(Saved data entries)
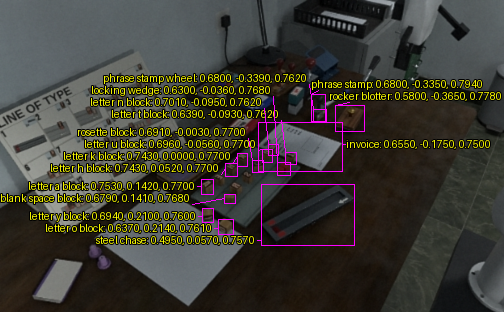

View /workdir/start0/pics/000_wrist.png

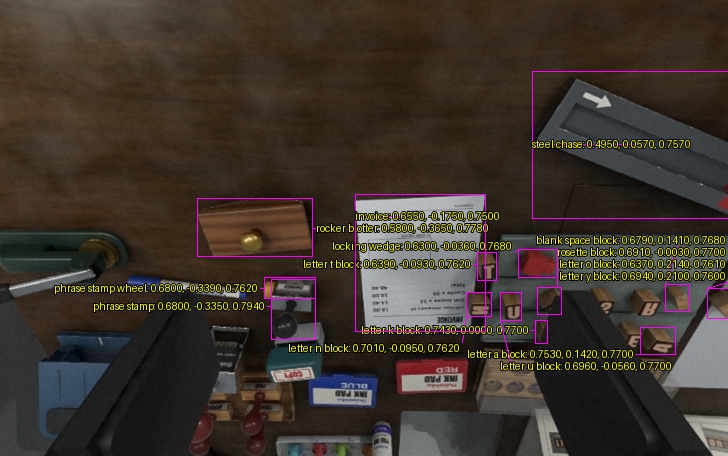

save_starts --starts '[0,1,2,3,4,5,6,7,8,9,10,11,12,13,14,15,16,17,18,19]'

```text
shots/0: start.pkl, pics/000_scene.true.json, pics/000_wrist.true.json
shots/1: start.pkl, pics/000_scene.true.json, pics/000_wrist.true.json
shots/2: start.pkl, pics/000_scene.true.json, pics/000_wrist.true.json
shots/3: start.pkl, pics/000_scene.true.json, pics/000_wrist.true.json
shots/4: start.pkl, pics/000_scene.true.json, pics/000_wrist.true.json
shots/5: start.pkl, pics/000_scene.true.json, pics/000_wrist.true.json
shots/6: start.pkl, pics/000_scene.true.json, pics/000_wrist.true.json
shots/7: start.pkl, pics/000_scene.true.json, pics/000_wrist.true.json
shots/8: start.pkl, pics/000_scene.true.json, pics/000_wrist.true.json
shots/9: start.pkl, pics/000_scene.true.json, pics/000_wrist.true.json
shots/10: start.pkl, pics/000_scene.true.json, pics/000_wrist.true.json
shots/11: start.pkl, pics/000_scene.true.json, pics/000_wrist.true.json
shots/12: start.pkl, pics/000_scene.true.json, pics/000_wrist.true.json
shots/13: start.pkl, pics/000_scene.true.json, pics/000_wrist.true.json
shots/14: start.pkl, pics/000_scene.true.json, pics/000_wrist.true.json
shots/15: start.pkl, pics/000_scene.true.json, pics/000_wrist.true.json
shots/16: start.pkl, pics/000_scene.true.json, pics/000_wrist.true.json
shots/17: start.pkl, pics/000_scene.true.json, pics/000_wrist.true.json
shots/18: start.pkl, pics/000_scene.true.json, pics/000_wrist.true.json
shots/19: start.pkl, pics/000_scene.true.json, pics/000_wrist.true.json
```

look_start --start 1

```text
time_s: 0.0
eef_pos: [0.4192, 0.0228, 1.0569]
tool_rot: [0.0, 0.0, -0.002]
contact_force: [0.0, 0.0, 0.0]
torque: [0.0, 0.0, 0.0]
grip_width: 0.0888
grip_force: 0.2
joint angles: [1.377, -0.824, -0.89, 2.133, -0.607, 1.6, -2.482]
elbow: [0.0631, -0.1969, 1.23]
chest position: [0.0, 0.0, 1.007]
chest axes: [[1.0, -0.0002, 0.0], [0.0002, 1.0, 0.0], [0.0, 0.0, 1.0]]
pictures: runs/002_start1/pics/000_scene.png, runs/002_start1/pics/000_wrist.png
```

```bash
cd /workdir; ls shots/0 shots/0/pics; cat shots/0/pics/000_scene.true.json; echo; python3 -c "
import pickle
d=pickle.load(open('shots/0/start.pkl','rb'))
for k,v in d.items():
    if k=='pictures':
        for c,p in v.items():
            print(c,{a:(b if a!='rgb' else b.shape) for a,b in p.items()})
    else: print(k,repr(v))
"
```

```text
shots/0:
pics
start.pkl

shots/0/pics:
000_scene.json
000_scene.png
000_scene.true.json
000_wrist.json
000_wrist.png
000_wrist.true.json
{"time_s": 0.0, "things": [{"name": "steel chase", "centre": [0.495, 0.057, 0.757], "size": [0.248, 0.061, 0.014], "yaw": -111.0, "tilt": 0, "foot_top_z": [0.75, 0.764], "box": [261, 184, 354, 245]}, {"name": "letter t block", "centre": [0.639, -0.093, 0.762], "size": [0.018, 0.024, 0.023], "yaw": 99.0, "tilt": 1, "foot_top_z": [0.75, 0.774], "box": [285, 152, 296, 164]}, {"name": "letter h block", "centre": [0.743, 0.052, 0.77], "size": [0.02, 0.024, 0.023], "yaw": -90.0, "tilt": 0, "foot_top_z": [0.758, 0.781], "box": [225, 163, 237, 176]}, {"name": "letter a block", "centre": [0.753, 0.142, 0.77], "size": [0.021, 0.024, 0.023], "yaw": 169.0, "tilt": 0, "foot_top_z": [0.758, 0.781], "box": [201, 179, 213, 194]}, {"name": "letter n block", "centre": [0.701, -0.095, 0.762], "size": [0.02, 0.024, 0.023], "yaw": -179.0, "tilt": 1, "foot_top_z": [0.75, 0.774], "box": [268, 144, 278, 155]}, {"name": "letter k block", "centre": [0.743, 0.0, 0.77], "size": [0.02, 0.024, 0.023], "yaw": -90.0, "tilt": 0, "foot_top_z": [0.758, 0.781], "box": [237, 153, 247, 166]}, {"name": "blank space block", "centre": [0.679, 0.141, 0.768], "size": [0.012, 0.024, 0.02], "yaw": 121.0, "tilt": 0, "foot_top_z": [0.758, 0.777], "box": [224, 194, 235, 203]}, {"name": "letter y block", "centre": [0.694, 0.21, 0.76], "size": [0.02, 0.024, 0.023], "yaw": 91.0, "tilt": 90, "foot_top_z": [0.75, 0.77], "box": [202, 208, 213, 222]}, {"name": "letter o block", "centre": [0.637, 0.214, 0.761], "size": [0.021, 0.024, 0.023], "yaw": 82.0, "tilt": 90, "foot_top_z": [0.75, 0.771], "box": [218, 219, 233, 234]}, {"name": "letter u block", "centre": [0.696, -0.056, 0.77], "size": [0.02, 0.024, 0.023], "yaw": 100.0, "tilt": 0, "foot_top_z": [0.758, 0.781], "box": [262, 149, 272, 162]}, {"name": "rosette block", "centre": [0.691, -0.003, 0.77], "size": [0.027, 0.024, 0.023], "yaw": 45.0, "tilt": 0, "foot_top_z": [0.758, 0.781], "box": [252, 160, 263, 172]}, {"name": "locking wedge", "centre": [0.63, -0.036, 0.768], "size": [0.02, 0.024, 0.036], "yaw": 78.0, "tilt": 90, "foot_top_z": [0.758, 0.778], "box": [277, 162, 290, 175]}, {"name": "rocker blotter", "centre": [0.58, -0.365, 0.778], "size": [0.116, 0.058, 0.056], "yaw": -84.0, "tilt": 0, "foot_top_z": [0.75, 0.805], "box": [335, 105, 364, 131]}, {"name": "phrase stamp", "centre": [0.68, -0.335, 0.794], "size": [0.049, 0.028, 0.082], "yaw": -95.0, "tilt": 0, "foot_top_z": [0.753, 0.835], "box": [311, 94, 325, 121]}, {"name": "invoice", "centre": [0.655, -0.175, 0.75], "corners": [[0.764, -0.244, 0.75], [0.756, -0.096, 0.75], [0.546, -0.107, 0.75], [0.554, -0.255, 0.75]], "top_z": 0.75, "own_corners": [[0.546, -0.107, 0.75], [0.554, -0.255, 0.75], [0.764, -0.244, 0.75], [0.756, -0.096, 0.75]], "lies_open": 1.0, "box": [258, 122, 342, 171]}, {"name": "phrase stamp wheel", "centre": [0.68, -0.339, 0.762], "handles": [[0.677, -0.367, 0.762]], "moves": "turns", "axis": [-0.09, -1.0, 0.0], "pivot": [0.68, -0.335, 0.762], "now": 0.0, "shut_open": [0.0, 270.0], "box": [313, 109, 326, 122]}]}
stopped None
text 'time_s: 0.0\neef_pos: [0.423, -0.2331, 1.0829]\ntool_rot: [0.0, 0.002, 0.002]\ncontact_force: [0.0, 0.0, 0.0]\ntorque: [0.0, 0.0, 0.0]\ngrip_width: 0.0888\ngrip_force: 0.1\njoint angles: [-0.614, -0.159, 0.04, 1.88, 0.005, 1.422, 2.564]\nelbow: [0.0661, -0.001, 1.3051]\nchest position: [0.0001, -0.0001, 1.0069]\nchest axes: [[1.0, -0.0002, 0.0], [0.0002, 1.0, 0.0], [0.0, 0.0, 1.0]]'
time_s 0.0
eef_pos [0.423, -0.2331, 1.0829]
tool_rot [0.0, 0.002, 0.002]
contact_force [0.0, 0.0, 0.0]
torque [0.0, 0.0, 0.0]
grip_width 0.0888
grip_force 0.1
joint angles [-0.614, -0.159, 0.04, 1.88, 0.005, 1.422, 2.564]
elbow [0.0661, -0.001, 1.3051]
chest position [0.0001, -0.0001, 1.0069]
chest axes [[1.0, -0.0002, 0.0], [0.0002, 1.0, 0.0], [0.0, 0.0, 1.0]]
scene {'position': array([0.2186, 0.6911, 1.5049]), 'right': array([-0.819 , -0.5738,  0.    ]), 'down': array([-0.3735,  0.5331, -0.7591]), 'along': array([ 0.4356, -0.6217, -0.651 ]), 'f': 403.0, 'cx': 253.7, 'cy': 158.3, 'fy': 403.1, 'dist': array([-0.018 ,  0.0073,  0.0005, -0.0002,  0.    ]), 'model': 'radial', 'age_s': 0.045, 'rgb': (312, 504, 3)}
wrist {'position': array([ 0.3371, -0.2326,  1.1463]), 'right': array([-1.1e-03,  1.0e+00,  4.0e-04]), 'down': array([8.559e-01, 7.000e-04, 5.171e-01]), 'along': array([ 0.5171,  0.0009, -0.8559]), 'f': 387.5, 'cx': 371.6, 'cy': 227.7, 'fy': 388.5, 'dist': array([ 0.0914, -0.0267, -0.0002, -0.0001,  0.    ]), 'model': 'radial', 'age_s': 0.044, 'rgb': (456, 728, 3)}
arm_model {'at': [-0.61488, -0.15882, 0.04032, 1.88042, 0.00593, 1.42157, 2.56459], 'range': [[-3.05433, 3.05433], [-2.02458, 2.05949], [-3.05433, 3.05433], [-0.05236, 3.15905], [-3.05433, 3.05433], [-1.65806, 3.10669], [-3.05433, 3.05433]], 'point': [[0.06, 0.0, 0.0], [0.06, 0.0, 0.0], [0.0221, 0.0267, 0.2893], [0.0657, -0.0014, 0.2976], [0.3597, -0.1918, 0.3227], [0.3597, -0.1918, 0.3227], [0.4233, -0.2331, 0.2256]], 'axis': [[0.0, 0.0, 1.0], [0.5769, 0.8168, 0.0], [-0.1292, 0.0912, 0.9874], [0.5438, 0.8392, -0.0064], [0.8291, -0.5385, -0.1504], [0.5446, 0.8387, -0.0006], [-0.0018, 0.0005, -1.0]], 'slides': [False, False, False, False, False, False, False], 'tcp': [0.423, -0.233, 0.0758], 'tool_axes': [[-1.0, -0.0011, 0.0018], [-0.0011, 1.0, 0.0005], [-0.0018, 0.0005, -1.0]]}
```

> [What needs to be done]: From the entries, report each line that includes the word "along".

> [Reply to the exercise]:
scene {'position': array([0.2186, 0.6911, 1.5049]), 'right': array([-0.819 , -0.5738,  0.    ]), 'down': array([-0.3735,  0.5331, -0.7591]), 'along': array([ 0.4356, -0.6217, -0.651 ]), 'f': 403.0, 'cx': 253.7, 'cy': 158.3, 'fy': 403.1, 'dist': array([-0.018 ,  0.0073,  0.0005, -0.0002,  0.    ]), 'model': 'radial', 'age_s': 0.045, 'rgb': (312, 504, 3)}
wrist {'position': array([ 0.3371, -0.2326,  1.1463]), 'right': array([-1.1e-03,  1.0e+00,  4.0e-04]), 'down': array([8.559e-01, 7.000e-04, 5.171e-01]), 'along': array([ 0.5171,  0.0009, -0.8559]), 'f': 387.5, 'cx': 371.6, 'cy': 227.7, 'fy': 388.5, 'dist': array([ 0.0914, -0.0267, -0.0002, -0.0001,  0.    ]), 'model': 'radial', 'age_s': 0.044, 'rgb': (456, 728, 3)}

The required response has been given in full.